Колчаковское министерство пыталось одним махом убить двух, а то и трех зайцев: затушевать, прежде всего, и принизить социально-политический характер повстанческого движения в тылу – дескать, не с большевиками борьба, а с бандитами, действующими под видом большевиков; во-вторых, организация дружин самообороны, по замыслу особого отдела, позволит создать свое партизанское движение, подняв против «бандитов» лояльную часть населения (иначе: кулацкую и прочую колеблющуюся часть), тем самым упрочив тыл; и в-третьих: поскольку банды в ту пору действительно орудовали по всем сибирским городам и весям, решение это выглядело вполне логичным и своевременным.
Колчак, прочитав постановление, остался доволен и подписал, не задумываясь.

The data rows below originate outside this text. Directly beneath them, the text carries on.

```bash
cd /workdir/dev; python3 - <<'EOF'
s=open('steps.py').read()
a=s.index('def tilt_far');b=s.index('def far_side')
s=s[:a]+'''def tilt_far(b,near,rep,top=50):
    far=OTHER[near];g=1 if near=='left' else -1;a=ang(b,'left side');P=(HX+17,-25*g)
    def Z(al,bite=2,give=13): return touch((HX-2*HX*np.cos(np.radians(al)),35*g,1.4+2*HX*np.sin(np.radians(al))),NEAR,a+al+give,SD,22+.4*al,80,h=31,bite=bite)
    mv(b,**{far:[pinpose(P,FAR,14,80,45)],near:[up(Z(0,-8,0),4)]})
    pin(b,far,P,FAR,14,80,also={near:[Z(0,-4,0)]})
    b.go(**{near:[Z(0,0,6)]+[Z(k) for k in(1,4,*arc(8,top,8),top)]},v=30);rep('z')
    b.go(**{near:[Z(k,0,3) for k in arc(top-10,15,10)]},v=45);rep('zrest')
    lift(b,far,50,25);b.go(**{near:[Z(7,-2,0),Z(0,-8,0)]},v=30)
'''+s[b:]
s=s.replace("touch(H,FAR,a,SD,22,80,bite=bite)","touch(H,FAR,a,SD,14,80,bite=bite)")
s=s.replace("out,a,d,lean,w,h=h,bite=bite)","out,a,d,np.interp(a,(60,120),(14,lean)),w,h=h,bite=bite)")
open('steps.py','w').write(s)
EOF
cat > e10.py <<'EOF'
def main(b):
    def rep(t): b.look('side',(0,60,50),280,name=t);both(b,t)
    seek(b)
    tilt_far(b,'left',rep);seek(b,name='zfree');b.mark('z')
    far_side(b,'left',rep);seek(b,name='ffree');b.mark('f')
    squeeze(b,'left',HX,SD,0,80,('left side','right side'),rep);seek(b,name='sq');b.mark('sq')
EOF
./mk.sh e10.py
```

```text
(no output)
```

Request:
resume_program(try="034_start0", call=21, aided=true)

– Правильно! Хватит надеяться на проводников.
***
Однако уже вскоре стало ясно: исправить положение одними только этими мерами – невозможно.
Теперь еженедельно, каждую субботу, на стол министра внутренних дел ложилась сводка, оценивающая положение в областях и губерниях Сибири и Урала по пятибалльной системе. Такая «классификация» была заведена особым отделом. «5» – значит, в губернии спокойно; «4» – наблюдаются отдельные агитационные выступления; «3» – вооруженные выступления; «2» – идет образование фронтов; «1» – положение безнадежное; «0» – отсутствие каких-либо донесений.
Справедливости ради, надо заметить, что цифра «1» ни разу не появлялась в сводках. И это понятно: кто же решится взять на себя смелость назвать даже и самое тяжкое положение – безнадежным? Зато «0» фигурировал часто. Тут тоже понятно: «ноль» – значит, никаких сведений, а коли их нет, стало быть, и взятки гладки… Под «нолем» ведь могут скрываться и «единицы» и «двойка», и даже «пятерка»… Думай что хочешь и как хочешь.
Пепеляев тем не менее требовал исчерпывающих сведений. И не раз выговаривал сотрудникам особого отдела:
– Ноль – это пустое место, дыра, отсутствие какой бы то ни было оценки. А мне нужны оценки. Оценки!..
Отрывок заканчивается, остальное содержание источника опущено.